Conservatism or fascism
The first time I read Oakeshott was the first time I realized that conservatism did not equal Rush Limbaugh.
It seems that conservatism, as the media portrays it (now), has for the past ten to thirty years (take your pick) has been equivalent to what we used to call fascism. Make no mistake; the media does not call conservatism by the name of fascism, but that’s just in an effort to be fair and balanced.

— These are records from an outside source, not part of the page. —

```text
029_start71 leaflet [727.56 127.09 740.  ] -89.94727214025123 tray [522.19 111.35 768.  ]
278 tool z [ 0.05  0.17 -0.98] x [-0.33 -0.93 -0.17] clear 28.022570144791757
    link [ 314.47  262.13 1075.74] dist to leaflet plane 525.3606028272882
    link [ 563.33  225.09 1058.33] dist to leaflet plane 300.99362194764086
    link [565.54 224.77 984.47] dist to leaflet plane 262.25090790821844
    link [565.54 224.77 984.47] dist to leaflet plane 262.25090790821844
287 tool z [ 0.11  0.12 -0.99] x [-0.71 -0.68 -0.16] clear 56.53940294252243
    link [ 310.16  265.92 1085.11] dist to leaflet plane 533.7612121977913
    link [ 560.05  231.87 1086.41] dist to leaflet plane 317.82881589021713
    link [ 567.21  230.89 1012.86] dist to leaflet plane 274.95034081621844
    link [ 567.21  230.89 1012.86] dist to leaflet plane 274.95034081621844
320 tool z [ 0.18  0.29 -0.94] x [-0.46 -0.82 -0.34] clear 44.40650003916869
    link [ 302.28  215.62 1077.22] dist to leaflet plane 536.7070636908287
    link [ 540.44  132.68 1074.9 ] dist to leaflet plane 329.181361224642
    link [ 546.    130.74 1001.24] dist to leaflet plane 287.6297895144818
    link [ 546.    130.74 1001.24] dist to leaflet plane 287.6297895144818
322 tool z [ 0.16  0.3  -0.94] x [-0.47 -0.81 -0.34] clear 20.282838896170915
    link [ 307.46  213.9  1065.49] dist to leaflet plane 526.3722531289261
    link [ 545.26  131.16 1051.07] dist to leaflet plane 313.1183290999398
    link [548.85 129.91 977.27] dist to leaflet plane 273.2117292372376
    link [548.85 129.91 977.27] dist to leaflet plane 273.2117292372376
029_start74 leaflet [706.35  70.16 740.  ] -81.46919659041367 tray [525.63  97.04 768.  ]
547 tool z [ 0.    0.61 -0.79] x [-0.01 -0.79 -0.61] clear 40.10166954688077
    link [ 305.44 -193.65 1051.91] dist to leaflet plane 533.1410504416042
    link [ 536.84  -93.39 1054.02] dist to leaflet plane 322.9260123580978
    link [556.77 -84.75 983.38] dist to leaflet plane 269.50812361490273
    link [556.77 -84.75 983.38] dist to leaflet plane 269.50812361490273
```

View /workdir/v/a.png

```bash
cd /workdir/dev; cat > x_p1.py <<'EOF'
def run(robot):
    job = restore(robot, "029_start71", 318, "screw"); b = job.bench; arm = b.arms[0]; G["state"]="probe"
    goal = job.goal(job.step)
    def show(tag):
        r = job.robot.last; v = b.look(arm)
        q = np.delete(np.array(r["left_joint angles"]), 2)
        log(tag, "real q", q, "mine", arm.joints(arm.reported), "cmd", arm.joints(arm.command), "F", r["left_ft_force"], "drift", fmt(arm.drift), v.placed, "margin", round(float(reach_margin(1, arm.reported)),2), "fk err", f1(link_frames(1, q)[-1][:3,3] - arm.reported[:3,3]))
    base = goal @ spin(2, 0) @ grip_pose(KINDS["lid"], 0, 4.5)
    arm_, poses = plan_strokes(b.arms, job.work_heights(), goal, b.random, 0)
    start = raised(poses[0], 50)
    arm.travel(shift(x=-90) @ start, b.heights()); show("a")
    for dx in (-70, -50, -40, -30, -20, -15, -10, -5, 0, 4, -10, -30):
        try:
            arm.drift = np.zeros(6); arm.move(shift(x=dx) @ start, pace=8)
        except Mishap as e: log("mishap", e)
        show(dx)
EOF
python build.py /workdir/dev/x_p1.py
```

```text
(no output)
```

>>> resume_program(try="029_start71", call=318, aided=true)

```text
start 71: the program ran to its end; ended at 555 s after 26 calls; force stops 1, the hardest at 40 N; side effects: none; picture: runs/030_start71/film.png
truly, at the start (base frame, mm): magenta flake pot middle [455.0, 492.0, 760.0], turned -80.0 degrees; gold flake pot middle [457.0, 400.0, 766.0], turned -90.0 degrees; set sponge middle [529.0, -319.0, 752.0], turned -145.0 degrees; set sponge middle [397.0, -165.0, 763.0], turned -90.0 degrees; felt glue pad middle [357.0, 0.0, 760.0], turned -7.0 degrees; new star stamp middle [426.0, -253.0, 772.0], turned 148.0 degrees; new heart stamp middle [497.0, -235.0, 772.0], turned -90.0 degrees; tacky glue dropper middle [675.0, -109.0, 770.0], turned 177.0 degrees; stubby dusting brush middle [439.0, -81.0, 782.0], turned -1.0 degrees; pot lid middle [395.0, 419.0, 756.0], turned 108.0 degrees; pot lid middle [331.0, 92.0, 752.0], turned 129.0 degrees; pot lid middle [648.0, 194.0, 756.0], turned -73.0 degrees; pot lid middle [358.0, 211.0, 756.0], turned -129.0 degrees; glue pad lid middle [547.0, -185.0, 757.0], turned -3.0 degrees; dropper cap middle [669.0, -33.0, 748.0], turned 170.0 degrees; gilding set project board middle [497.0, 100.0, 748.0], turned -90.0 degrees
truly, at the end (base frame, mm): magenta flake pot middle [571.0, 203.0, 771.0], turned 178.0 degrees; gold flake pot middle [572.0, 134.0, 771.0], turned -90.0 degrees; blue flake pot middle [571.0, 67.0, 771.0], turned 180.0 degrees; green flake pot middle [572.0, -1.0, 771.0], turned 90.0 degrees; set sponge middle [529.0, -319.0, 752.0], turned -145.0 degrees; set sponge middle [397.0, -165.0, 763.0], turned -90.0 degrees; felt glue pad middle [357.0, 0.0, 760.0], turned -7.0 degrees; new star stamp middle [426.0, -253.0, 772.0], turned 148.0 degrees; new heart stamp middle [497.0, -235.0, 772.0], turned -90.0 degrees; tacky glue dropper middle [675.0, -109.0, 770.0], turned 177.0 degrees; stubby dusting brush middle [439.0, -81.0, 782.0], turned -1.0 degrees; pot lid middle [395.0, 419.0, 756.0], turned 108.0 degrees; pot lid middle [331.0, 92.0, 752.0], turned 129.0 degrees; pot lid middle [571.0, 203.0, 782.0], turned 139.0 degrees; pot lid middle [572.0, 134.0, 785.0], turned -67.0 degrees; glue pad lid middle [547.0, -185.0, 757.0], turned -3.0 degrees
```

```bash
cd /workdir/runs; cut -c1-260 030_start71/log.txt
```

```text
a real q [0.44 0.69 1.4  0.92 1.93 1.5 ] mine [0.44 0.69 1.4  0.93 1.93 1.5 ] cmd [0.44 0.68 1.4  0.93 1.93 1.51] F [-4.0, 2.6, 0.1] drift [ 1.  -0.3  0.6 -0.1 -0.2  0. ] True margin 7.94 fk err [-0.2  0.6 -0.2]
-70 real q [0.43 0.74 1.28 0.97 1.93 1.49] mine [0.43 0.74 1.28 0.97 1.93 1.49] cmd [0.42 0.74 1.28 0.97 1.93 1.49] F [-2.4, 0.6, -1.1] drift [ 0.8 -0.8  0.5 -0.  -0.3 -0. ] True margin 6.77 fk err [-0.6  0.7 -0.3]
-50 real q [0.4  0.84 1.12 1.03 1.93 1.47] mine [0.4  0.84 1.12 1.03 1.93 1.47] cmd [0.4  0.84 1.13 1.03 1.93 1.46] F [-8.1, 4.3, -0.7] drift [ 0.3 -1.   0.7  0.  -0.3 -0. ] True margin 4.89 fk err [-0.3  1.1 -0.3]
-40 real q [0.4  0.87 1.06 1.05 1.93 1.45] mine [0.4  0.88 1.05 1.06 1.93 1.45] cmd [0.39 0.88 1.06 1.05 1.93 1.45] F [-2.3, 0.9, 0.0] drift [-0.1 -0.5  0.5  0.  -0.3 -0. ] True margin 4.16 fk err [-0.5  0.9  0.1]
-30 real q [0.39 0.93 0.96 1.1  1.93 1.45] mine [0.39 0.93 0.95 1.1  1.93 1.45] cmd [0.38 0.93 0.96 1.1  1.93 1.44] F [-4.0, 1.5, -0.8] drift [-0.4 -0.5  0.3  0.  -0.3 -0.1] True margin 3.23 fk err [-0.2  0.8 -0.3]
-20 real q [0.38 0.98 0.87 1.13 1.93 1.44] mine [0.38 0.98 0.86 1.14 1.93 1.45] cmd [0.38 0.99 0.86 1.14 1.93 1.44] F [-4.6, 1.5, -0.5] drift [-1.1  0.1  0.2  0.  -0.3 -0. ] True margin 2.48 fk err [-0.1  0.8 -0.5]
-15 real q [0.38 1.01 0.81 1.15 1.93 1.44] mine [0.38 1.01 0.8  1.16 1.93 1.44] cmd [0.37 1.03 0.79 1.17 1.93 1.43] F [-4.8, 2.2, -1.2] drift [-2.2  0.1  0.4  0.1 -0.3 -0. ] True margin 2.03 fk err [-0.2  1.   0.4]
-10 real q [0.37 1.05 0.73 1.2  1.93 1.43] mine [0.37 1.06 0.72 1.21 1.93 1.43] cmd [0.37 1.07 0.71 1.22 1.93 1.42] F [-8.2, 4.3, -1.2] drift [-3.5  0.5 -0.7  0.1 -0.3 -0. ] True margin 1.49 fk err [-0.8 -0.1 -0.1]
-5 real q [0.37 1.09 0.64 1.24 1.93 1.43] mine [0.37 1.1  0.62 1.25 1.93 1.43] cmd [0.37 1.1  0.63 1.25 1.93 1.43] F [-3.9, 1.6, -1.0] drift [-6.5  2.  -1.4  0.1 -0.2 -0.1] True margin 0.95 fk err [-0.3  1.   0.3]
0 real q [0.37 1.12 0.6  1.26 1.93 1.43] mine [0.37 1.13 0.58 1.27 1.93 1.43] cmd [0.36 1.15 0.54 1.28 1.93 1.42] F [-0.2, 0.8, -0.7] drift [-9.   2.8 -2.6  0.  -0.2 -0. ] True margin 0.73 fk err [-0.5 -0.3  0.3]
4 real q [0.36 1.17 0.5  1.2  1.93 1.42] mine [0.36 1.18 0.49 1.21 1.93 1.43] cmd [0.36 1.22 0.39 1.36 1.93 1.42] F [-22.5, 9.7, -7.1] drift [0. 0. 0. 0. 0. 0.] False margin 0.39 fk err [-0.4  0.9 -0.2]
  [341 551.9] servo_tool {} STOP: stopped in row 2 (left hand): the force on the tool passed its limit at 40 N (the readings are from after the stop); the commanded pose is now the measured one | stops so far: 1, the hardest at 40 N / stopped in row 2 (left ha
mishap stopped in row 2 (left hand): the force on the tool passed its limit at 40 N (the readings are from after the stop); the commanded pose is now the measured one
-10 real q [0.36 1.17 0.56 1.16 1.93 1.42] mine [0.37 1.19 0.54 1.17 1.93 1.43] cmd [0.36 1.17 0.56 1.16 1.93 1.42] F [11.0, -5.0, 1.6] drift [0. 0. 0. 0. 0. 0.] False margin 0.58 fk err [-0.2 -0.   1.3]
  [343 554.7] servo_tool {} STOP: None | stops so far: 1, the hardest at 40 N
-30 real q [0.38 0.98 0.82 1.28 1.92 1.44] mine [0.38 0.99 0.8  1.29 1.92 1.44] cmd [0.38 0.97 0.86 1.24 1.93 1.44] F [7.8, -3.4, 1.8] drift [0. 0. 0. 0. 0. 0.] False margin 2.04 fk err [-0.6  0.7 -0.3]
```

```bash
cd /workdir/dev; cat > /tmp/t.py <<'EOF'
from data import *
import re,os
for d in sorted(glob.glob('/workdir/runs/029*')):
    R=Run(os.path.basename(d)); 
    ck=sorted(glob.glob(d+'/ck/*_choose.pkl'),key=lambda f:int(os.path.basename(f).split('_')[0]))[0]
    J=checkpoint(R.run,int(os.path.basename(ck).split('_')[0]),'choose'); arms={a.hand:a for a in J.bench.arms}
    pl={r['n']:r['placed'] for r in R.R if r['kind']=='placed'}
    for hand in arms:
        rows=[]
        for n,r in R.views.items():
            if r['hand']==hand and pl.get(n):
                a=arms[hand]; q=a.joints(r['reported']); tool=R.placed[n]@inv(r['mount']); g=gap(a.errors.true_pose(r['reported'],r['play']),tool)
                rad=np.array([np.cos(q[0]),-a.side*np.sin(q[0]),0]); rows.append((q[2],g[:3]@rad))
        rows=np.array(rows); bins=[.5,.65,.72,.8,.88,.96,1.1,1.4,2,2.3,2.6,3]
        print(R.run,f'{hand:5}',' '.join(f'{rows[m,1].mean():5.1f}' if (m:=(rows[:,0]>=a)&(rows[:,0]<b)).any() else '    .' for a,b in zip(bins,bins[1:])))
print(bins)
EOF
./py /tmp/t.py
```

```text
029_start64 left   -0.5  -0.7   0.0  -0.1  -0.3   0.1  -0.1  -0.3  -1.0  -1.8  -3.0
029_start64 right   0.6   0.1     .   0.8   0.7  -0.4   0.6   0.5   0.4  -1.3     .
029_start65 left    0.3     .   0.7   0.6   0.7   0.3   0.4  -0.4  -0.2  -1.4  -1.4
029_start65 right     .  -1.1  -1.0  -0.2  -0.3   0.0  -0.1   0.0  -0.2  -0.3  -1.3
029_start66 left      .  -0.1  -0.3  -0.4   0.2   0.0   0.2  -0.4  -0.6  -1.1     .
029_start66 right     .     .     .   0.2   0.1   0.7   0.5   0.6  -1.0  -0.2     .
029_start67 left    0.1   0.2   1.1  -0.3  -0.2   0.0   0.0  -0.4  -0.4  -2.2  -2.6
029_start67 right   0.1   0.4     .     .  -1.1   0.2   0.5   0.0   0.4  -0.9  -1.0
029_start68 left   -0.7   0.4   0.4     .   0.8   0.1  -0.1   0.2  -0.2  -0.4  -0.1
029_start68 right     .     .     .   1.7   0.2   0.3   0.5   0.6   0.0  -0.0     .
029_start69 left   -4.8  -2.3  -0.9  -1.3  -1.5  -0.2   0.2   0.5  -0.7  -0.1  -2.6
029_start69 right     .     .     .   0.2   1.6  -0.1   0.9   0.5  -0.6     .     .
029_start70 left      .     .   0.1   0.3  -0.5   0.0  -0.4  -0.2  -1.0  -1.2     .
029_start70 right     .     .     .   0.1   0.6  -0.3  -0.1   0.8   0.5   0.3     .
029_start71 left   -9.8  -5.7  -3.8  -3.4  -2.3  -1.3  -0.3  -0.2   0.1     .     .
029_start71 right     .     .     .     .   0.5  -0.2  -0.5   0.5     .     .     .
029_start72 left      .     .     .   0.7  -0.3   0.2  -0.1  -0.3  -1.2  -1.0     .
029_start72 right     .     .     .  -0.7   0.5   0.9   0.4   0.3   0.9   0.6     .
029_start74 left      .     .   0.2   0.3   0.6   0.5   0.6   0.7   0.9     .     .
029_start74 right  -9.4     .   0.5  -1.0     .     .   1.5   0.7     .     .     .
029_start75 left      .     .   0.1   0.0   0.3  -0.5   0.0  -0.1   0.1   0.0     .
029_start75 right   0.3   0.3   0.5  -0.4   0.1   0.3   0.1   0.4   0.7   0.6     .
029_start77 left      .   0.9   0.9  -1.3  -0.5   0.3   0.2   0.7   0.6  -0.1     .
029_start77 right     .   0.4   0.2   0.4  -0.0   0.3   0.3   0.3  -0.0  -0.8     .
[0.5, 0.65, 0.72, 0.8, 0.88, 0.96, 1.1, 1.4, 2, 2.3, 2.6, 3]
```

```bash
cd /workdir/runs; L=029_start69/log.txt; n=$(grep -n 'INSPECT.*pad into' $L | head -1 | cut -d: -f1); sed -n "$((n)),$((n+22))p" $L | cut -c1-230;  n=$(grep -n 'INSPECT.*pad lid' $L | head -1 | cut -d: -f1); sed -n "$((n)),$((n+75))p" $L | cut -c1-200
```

But conservatism isn’t really a bad thing – and I mean conservatism, not the just-mentioned but usually not-uttered fascism. Take, for instance, Andrew Sullivan, who calls himself a conservative. I sometimes have my doubts about that, but perhaps that is due to the corruption of conservatism he discusses:
From the green shoots of Hayek and Oakeshott and Friedman to the final blooming of Thatcher and Reagan, this regenerated conservatism really did restore the balance between state and society toward society and away from the state. It harnessed traditional impulses – nationalism in Britain, evangelicalism in America – but it never fully gave into them. Its pragmatism remained in the Reagan tax hikes, Thatcher’s retention of socialized medicine, their mutual outreach to Gorbachev, and Thatcher’s insistence on international law. In some ways, I believe, the pinnacle of this conservative achievement came in the presidency of George H W Bush and the premiership of John Major.
I have never been convinced of the goodness of Reagan. Then again, I haven’t liked almost any policy since the creation of the National Security state. However, if you want to look for conservatism in government, I suppose Reagan is your best choice. A good article on conservatism, by Freddie DeBoer, said,
In any event, the slow-change conservative is dismissed as an out-of-touch dissident, and the slow-change conservative movement is no more. What we have, instead, is the People’s Revolutionary Party of Conservatism. The temperate conservative victory of the second Clinton administration, restraining a president and Congress somewhat inclined towards broader and deeper change than they achieved, has been replaced as a basic template for success by the large-scale conquests (both attempted and achieved) of the Bush years. That these large measures seem to have led to short-term disaster for the Republican party is generally regarded as a consequence of Bushism, and not symptomatic of the drastic but unheralded changes in the right’s tactical regime. Lurching from fight to fight and election to election, the Republican Party is not always sure of where it wants to go, but it is certainly in a hurry to get there. This is part of what makes internecine battles within the American right so shockingly angry; decisions made within the policy apparatus no longer lead to small steps and modest goals but rather to the vast expenditure of money, political capital and man hours. Conservatism is on the march.
I cannot join call myself a conservative, but I can understand that the idea is not a bad idea. Oakeshott, Burke, and all classical conservatives will tell you that it is the desire to keep things as they are – or to not change to the unknown – is the central tenet of conservatism’s ideology.
With that, I can take philosophical issue. And I do.